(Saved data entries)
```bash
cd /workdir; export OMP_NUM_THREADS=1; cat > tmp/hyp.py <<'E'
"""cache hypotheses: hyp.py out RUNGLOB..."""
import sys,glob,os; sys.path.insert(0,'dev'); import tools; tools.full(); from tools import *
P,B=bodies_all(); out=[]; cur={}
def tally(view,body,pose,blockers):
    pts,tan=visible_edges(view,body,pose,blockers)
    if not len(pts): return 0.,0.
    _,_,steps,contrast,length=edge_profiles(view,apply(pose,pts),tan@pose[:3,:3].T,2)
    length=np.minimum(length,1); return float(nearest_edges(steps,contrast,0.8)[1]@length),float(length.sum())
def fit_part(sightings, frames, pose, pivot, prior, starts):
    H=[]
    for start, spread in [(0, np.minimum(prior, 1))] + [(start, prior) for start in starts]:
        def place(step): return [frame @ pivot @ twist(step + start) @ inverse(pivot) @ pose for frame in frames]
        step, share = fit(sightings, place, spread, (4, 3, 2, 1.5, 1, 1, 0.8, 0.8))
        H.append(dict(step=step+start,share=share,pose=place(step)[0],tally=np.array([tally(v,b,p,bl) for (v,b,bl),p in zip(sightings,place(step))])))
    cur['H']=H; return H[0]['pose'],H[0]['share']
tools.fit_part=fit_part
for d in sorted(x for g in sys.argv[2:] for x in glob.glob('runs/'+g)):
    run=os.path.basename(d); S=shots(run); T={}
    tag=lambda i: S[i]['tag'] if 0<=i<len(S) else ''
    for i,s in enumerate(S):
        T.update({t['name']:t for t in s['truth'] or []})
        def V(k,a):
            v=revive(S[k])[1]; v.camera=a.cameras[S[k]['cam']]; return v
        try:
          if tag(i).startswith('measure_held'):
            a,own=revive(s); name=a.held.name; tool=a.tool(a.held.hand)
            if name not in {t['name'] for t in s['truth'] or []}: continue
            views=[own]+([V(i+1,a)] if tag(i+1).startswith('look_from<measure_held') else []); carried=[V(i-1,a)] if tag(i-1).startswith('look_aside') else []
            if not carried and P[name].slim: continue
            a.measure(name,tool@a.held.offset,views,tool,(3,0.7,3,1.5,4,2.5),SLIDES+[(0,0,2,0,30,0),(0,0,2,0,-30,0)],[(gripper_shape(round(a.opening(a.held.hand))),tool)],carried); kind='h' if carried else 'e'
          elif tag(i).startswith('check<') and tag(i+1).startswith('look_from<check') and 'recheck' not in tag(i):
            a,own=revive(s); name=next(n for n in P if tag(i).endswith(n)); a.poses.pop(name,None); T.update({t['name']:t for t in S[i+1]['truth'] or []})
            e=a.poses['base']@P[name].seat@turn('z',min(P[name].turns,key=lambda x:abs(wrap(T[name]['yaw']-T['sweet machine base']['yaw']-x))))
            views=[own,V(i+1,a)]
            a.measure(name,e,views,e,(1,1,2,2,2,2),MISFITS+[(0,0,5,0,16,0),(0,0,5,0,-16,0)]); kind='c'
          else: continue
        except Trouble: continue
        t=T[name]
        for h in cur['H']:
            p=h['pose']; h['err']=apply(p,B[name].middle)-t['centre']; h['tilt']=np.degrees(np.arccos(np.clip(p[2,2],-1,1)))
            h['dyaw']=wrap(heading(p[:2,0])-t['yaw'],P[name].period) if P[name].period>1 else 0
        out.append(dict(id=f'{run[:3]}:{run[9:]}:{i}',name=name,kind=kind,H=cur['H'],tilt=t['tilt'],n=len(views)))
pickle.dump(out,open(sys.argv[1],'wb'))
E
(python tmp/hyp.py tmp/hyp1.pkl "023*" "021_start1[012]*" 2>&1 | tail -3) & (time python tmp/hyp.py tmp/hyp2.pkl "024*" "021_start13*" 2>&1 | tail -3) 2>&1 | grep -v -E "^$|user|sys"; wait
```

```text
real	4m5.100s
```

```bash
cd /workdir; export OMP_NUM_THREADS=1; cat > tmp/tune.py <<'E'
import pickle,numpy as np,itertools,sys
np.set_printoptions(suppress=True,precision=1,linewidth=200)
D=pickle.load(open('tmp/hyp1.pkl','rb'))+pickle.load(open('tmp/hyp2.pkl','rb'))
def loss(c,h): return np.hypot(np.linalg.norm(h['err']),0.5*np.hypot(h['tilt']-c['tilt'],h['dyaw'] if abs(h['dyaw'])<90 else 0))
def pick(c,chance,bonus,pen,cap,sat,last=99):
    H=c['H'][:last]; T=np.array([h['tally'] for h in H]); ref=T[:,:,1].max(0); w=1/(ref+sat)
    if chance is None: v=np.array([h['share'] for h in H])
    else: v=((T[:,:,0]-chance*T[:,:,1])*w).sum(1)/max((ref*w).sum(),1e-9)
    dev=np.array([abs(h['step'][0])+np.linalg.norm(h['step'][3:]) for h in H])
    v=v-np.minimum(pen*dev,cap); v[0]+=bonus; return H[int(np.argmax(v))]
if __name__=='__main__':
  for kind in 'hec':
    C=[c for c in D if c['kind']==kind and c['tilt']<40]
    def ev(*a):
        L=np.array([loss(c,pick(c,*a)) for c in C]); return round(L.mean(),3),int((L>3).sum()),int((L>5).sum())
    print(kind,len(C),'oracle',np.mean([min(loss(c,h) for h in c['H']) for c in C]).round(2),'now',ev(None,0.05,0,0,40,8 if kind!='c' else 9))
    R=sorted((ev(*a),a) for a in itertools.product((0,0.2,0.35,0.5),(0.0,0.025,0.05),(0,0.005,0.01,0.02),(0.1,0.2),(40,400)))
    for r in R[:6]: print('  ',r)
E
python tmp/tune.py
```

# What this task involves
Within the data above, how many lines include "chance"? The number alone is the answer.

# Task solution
3